L'album bucolique d'un troubadour folk londonien : une belle surprise !
On aimerait parfois pouvoir librement parler de vieux pots et de meilleures soupes pour faire nôtre un adage, maintes fois vérifié dans le domaine de la pop. Néanmoins il faut bien convenir qu’assimiler un artiste à un vieux pot s’avère modérément valorisant. Quant à parler de soupe, en matière de musique, l’effet obtenu ne sera probablement pas celui escompté. Il n’en reste pas moins qu’en musique comme ailleurs (peut-être plus qu’ailleurs), le classicisme a parfois du bon. La recherche acharnée de l’innovation peut trouver un pendant réconfortant et agréable dans le respect d’une longue tradition, bien maîtrisée, exécutée avec respect et application.

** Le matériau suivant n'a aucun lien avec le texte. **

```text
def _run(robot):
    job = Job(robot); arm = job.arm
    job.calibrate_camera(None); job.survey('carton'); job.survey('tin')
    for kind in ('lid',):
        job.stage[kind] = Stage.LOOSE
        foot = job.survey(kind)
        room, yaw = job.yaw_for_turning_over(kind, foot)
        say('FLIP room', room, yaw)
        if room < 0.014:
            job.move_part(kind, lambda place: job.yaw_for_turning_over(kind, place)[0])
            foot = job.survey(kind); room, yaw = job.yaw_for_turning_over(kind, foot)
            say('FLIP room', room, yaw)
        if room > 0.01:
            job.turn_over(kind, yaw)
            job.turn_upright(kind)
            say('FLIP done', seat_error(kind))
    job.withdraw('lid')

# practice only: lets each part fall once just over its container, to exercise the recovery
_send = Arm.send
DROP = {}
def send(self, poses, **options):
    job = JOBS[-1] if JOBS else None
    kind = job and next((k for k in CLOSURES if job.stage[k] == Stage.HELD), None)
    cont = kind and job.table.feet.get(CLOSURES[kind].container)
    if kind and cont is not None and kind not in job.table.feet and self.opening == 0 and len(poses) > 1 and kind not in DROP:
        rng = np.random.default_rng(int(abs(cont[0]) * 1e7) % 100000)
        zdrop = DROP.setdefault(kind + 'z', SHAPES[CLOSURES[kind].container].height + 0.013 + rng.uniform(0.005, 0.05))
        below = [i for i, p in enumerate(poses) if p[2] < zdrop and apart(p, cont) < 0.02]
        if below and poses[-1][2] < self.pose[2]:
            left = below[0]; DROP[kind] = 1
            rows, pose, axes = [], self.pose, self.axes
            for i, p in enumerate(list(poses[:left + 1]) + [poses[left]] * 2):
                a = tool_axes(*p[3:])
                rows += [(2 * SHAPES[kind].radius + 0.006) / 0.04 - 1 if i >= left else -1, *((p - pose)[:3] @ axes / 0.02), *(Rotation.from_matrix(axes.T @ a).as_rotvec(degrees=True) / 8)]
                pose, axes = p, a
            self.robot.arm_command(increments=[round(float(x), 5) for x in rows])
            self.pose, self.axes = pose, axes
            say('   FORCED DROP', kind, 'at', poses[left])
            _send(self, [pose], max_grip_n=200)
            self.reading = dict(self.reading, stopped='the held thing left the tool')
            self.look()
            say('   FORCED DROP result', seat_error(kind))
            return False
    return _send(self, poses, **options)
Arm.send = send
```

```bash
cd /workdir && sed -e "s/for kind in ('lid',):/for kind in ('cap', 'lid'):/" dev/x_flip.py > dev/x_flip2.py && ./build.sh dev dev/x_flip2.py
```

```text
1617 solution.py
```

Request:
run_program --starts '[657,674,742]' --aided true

Le songwriting folk anglais, par exemple : voilà une tradition à laquelle on aime à se ressourcer. De Nick Drake à Bert Jansch, nombreux en sont d’ailleurs les héros à figurer dans notre panthéon personnel. Bien entendu, inutile d’espérer un nouveau « Pink Moon » ou « Rosemary Lane » mais ce nouvel album de Johnny Flynn, à cet égard, fournit une écoute très agréable. Artiste aux multiples facettes (outre la musique, il pratique régulièrement le théâtre), Johnny Flynn est à placer aux côtés de Laura Marling ou Mumford & Sons dans la liste des artistes du folk londonien d’aujourd’hui. Il est d’ailleurs assez surprenant d’imaginer qu’une musique aussi peu citadine nous provienne de la capitale anglaise…
Sur « Country Mile », Johnny Flynn propose un agréable mélange d’influences : les racines traditionnelles et médiévales sont sensibles sur certains morceaux, et font immanquablement penser aux génies du Pentangle (Bert Jansch et John Renbourn), sans naturellement en égaler les recherches formelles extrêmes. Par ailleurs, les influences country-rock sont présentes et l’on entend à plusieurs reprises une lap steel adoucir de ses élégantes notes glissées la sécheresse des guitares acoustiques (After Eliot). De même, on croisera un violon bucolique, un orgue au charme un rien désuet et quelques cuivres mélancoliques : ainsi, si les instrumentations placent la guitare très en avant, elles fourmillent de détails qui donnent du relief et de la profondeur à des chansons de facture très classique.
Le léger reproche que l’on pourrait formuler à l’égard de cet album très réussi concerne l’uniformité des compositions. Le splendide Murmuration se retrouve ainsi cloné presque à l’identique sur Einstein’s Idea et l’on a à plusieurs reprises un sentiment de déjà entendu sur la fin du disque… Un peu plus de variété aurait permis à Flynn de mieux affirmer sa personnalité de compositeur : dommage car lorsqu’il se risque à s’éloigner des canons country-folk, comme sur Fol-De-Rol, le résultat montre que l’Anglais pourrait élargir son répertoire avec une belle pertinence.
Malgré cette petite tendance à la redite et sans forcément tutoyer les cimes, Johnny Flynn nous offre un album au charme persistant et qui se bonifie même avec les écoutes.